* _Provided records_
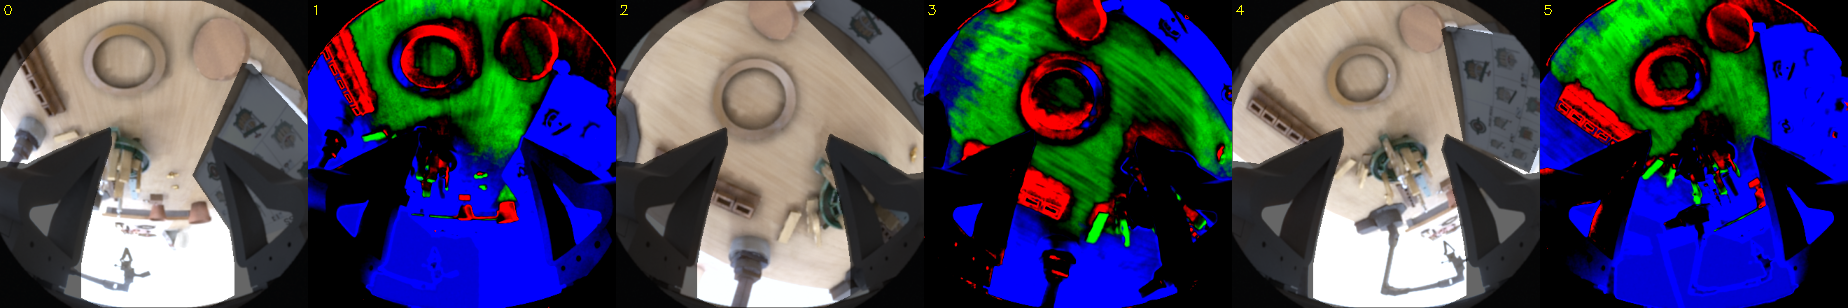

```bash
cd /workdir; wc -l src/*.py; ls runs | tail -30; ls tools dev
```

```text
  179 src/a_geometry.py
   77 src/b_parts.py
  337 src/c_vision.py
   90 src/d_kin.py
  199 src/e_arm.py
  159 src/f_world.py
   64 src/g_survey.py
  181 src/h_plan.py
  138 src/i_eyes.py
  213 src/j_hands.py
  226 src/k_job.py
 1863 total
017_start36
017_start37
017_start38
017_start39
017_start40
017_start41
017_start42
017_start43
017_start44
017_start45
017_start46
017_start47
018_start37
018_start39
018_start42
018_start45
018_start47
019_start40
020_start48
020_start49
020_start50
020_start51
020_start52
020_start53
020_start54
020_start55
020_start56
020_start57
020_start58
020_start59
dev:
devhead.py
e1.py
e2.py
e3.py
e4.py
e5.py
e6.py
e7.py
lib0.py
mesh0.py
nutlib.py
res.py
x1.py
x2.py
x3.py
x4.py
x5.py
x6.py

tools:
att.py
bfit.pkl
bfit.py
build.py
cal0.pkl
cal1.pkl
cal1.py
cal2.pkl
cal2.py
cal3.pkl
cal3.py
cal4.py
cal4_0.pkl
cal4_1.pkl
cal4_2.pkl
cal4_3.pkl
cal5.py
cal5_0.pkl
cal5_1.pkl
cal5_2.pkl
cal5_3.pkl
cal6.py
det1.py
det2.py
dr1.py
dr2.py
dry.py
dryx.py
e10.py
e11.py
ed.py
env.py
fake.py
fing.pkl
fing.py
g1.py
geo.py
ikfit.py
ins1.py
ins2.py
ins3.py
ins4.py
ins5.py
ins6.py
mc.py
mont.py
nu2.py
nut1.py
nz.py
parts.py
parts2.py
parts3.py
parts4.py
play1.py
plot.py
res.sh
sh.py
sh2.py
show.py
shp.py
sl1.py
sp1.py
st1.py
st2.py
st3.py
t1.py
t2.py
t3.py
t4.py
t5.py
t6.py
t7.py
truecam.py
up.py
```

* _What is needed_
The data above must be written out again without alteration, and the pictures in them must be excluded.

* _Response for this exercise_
```bash
cd /workdir; wc -l src/*.py; ls runs | tail -30; ls tools dev
```

```text
  179 src/a_geometry.py
   77 src/b_parts.py
  337 src/c_vision.py
   90 src/d_kin.py
  199 src/e_arm.py
  159 src/f_world.py
   64 src/g_survey.py
  181 src/h_plan.py
  138 src/i_eyes.py
  213 src/j_hands.py
  226 src/k_job.py
 1863 total
017_start36
017_start37
017_start38
017_start39
017_start40
017_start41
017_start42
017_start43
017_start44
017_start45
017_start46
017_start47
018_start37
018_start39
018_start42
018_start45
018_start47
019_start40
020_start48
020_start49
020_start50
020_start51
020_start52
020_start53
020_start54
020_start55
020_start56
020_start57
020_start58
020_start59
dev:
devhead.py
e1.py
e2.py
e3.py
e4.py
e5.py
e6.py
e7.py
lib0.py
mesh0.py
nutlib.py
res.py
x1.py
x2.py
x3.py
x4.py
x5.py
x6.py

tools:
att.py
bfit.pkl
bfit.py
build.py
cal0.pkl
cal1.pkl
cal1.py
cal2.pkl
cal2.py
cal3.pkl
cal3.py
cal4.py
cal4_0.pkl
cal4_1.pkl
cal4_2.pkl
cal4_3.pkl
cal5.py
cal5_0.pkl
cal5_1.pkl
cal5_2.pkl
cal5_3.pkl
cal6.py
det1.py
det2.py
dr1.py
dr2.py
dry.py
dryx.py
e10.py
e11.py
ed.py
env.py
fake.py
fing.pkl
fing.py
g1.py
geo.py
ikfit.py
ins1.py
ins2.py
ins3.py
ins4.py
ins5.py
ins6.py
mc.py
mont.py
nu2.py
nut1.py
nz.py
parts.py
parts2.py
parts3.py
parts4.py
play1.py
plot.py
res.sh
sh.py
sh2.py
show.py
shp.py
sl1.py
sp1.py
st1.py
st2.py
st3.py
t1.py
t2.py
t3.py
t4.py
t5.py
t6.py
t7.py
truecam.py
up.py
```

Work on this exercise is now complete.